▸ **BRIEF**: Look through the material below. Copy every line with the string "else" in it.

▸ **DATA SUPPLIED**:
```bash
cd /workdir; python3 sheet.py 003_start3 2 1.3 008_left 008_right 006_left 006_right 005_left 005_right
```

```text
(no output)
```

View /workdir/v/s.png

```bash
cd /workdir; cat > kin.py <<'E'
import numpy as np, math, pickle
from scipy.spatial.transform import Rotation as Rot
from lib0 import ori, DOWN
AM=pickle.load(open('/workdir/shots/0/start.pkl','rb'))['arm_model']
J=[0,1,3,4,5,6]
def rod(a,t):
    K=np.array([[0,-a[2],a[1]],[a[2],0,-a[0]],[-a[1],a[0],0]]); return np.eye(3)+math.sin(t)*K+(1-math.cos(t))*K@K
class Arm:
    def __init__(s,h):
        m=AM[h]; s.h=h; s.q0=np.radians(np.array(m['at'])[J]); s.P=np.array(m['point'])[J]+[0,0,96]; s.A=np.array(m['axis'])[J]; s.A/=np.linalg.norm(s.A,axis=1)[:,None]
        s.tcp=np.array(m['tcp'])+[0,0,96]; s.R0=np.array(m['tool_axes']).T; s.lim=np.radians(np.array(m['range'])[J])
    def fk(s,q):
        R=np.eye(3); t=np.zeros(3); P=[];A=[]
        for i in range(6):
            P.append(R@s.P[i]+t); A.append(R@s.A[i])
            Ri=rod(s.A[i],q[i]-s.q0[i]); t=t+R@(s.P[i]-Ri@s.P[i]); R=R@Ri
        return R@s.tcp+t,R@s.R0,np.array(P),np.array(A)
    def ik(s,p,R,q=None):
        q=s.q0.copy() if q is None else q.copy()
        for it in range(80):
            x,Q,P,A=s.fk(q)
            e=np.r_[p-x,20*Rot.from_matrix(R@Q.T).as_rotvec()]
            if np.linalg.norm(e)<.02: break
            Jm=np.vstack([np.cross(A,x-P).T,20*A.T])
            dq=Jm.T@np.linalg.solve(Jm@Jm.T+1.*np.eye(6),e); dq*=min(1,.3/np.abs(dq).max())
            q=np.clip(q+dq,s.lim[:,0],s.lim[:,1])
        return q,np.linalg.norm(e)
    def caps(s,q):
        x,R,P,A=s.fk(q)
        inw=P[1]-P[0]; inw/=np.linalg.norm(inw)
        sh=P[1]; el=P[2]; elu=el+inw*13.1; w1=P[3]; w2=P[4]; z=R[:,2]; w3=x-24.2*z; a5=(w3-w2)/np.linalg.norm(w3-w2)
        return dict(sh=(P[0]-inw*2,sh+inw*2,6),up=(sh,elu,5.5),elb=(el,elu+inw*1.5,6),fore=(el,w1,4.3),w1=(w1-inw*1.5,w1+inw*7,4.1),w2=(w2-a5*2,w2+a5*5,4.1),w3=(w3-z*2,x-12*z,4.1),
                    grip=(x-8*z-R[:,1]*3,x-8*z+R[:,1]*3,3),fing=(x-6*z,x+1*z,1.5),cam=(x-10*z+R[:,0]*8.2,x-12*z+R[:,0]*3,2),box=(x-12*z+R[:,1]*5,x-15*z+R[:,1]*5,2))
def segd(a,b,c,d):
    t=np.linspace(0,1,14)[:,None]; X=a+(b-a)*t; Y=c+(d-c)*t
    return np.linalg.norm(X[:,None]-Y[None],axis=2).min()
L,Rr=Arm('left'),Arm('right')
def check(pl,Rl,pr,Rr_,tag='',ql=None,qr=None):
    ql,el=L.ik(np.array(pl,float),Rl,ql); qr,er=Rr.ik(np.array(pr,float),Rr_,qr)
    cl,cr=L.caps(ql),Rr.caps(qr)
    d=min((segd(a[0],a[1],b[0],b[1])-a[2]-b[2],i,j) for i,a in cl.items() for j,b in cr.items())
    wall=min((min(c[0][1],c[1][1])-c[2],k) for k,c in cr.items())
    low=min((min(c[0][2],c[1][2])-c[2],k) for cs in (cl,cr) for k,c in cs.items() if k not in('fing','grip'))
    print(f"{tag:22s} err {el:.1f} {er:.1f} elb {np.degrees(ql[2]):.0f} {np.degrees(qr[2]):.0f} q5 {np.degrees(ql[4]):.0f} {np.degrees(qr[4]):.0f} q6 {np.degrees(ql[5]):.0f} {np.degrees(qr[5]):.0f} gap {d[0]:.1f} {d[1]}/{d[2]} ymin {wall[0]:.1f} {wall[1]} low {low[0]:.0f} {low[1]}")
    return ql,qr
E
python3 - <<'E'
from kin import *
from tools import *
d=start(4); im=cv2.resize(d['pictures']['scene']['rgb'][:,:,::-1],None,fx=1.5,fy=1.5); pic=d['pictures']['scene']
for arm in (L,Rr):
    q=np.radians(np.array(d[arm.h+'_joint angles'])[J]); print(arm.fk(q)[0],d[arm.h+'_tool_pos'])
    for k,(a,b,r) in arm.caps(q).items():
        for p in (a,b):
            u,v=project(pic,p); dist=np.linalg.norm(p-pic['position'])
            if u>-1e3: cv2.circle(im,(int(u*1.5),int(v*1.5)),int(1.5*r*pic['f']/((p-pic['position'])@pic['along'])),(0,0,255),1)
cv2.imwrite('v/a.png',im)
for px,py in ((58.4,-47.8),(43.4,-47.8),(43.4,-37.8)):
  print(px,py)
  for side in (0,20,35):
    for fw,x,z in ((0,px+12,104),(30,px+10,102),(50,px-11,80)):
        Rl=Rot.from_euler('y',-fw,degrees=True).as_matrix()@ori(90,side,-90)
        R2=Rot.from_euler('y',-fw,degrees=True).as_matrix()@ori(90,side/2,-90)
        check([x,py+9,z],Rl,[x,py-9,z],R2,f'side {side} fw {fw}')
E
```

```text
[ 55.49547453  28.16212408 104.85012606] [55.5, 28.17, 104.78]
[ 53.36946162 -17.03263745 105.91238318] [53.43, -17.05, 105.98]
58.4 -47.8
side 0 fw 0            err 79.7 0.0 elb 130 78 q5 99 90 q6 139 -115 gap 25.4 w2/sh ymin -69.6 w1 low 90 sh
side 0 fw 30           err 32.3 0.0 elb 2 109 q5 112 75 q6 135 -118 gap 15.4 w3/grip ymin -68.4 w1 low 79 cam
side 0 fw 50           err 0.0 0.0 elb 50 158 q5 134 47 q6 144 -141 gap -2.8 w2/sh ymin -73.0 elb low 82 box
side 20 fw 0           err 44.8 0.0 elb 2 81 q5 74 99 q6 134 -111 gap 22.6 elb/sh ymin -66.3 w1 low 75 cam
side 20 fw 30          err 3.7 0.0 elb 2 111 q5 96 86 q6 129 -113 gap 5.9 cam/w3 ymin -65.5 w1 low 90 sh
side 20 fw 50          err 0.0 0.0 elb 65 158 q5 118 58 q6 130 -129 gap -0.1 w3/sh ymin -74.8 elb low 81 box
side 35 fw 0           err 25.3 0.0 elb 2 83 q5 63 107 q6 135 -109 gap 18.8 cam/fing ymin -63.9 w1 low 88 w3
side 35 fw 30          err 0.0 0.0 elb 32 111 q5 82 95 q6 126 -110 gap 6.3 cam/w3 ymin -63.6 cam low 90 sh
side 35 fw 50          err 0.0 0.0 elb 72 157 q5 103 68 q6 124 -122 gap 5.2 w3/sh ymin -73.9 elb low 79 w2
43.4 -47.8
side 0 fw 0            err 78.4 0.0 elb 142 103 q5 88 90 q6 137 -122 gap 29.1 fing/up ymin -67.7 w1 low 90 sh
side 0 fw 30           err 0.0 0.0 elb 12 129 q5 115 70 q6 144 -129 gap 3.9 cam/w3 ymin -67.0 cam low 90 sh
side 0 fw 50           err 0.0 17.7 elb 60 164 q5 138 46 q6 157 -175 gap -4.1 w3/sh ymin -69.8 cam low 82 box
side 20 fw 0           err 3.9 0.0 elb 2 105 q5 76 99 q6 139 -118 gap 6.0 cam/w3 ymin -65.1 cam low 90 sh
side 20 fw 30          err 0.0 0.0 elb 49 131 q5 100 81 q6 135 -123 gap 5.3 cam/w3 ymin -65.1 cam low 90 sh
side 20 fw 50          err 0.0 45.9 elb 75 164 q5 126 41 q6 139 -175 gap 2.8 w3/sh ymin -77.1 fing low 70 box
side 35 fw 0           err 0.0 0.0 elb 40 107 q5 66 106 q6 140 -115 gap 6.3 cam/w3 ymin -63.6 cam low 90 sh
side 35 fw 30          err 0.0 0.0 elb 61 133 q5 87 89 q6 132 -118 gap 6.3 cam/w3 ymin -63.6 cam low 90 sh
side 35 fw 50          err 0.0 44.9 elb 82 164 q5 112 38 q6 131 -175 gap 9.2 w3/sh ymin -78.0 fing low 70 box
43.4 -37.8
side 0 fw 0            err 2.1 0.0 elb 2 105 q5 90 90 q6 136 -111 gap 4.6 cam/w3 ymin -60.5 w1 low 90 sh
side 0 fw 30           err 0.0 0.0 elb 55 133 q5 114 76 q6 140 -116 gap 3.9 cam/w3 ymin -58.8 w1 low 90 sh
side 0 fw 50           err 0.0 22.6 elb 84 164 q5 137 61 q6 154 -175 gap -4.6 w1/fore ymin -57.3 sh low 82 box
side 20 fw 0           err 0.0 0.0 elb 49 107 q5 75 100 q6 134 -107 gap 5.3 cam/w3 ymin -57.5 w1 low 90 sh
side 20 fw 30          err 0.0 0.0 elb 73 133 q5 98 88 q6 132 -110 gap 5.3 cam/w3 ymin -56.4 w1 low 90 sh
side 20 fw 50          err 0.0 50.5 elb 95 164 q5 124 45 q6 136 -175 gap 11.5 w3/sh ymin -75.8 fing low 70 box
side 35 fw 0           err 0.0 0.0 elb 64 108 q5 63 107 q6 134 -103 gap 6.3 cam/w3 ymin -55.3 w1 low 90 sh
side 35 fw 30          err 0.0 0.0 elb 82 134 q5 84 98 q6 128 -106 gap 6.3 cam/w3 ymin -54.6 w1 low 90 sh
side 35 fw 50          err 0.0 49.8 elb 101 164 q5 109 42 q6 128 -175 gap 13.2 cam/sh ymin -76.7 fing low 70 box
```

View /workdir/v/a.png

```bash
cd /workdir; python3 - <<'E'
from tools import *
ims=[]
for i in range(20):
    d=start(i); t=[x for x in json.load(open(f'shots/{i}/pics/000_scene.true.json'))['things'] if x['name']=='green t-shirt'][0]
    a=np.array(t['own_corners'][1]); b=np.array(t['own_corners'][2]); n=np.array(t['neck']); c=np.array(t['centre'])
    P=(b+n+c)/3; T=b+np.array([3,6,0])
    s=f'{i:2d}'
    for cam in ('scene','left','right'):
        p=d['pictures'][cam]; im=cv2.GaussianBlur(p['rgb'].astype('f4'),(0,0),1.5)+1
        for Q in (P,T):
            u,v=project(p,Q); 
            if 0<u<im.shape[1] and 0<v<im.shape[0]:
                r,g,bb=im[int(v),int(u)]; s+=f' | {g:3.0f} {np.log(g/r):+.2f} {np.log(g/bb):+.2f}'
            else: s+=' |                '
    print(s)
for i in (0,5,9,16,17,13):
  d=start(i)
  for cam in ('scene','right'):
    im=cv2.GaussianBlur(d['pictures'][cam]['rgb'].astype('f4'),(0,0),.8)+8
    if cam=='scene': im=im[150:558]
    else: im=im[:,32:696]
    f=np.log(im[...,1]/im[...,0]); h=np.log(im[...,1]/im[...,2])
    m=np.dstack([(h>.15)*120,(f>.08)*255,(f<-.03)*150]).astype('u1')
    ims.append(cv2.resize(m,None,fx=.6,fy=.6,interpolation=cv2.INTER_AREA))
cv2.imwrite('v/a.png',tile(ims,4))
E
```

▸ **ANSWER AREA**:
        q=s.q0.copy() if q is None else q.copy()
            else: s+=' |                '
    else: im=im[:,32:696]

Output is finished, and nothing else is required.